Die beabsichtigte Beziehung zur russischen Folklore wurde durch die häufige Anwendung einer modulationslosen tetrachordischen Melodik mit der charakteristischen, aus zwei an-einandergehängten Tetrachorden bestehenden siebentönigen Leiter hergestellt, aber auch — abgesehen von dem zu Ende des dritten und Anfang des vierten Aktes variierten russischen Lied „Stand ein Birkenbaum auf dem Felde“ — durch die häufige Verwendung russischer Lied-und Tanzformen, angefangen vom ersten Ensemble „Ganz ungewöhnlich“ bis zur Bestechungsmusik oder dem Schlußensemble „Der Stadthauptmann ist dumm und faul“.

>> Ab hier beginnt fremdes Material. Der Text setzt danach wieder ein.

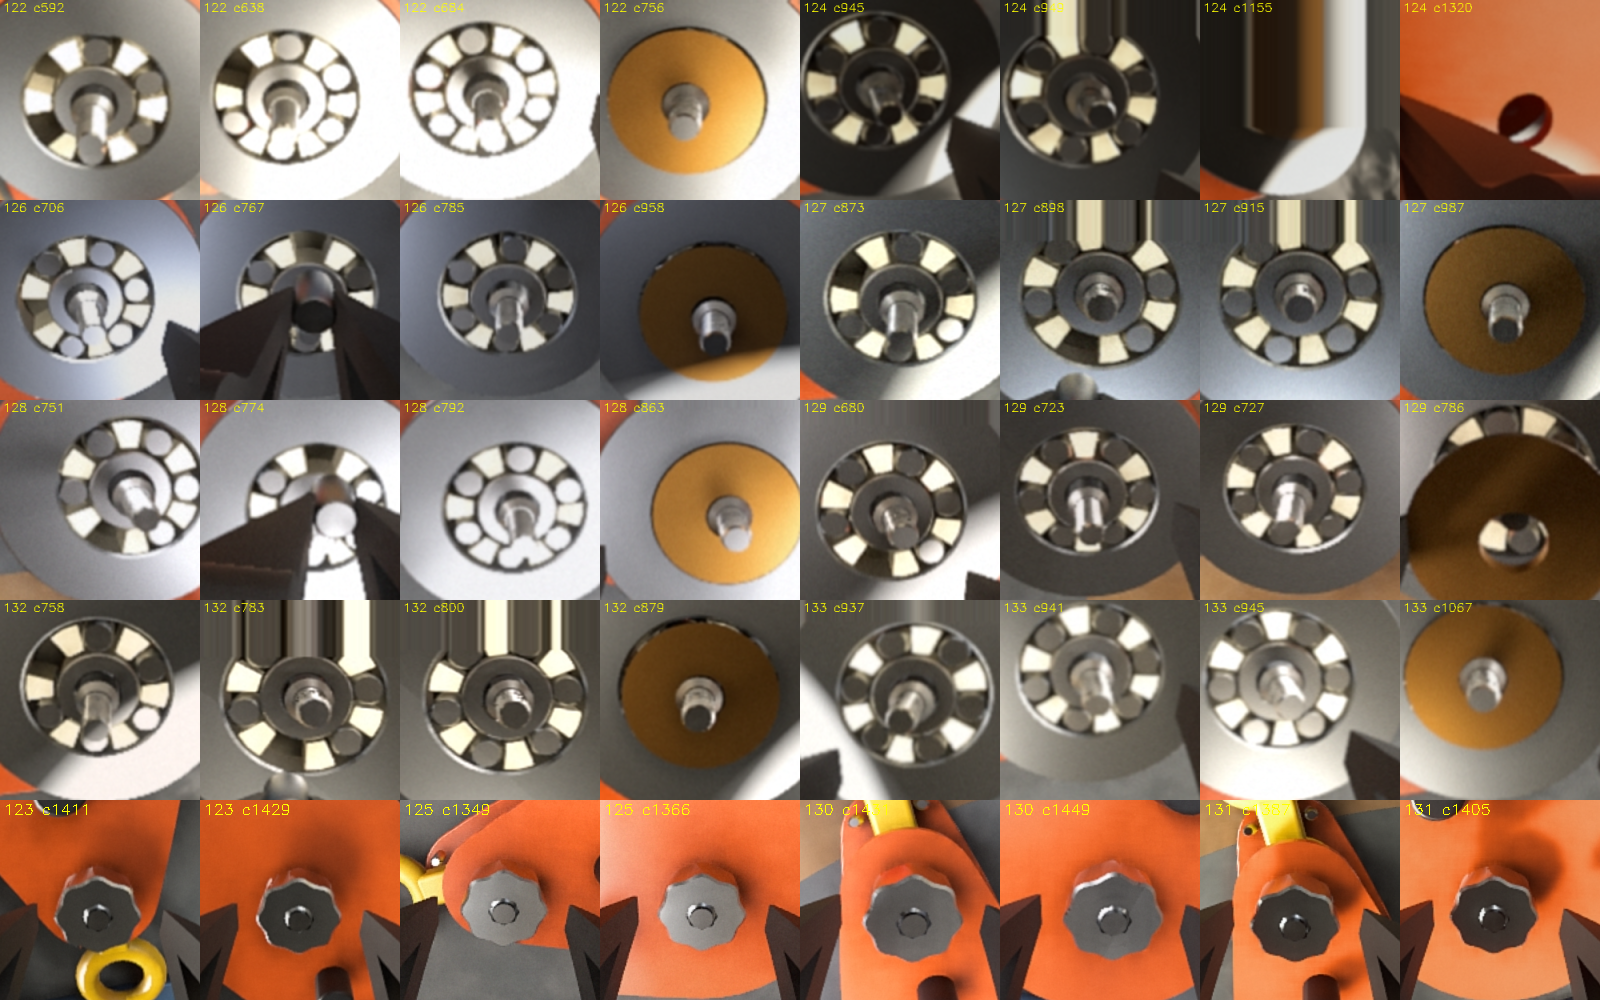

Alle uns bekannten russischen Komponisten benutzten in ihren Werken häufig und ganz selbstverständlich Volksweisen ihrer Heimat, und viele dieser Melodien und viele der ihnen

zugrunde liegenden Formen sind dem großen Publikum nur aus diesen Werken geläufig. Die Volksweisen „Jung Wolga“, „Glocken von

Nowgorod“ und „Mädchens Rache“ kennt man aus der Oper „Boris Godunow“, „Tataren-einfall“ aus „Fürst Igor“, „Die Ausgestoßene“ und „Am Morgen nach der Hochzeit“ aus „Chowantschina“, „Orududu“ aus dem „Jahrmarkt von Sorotschintzi“, „Die Wolgaschlepper“ aus „Stenka Rasin“ usw. £s muß angemerkt werden, daß die charakteristischen Wendungen der russischen Folklore im „Revisor“ nicht etwa dem eifrigen Studium der russischen Kunstmusik von Glinka bis Strawinsky zuzuschreiben sind, sondern dem Studium der melodischen Struktur der altrussischen Folklore und einer Wanderung zu den Quellen. Im Gegensatz zu den genannten Beispielen aus der russischen Opernliteratur wurden im „Revisor“ mit der schon erwähnten, im Klavierauszug gekennzeichneten Ausnahme, russische Originalmelodien nicht übernommen. Daß das musikalische Kolorit nicht nur als „Ortsbestimmung“ verwendet wurde, sondern vor allem auch zur Verstärkung der komischen Wirkungen, das hört und sieht man deutlich

genug zum Beispiel in der Szene, in der dem halbverhungerten Chlestakow die dampfende Suppenschüssel zum feierlichen Fortissimo eines pathetischen Bläsersatzes auf das Zimmer gebracht wird, oder in den stummen Bestechungsszenen, die von einem „russischen Tanz“ in vier Abwandlungen, vom „ängstlichen“ Pianissimo der Streicher bis zum „schamlosen“ Tutti des Orchesters kommentiert werden.

Vor allem galt mein Bemühen der Einfachheit, nicht der der Technik, sondern der der Musik und des Ausdrucks. Dabei hat sich wieder bestätigt: Das Komplizierte ist leicht zu machen, das Einfache aber schwer. Das Komplizierte wirkt schwierig, und wer versteht, wie es gemacht ist, der hat etwas davon. Aber das Einfache wirkt leicht, und der es aufnimmt, braucht nicht zu verstehen, wie es gemacht ist. Er besitzt es ohnehin und er versteht, was es ausdrückt.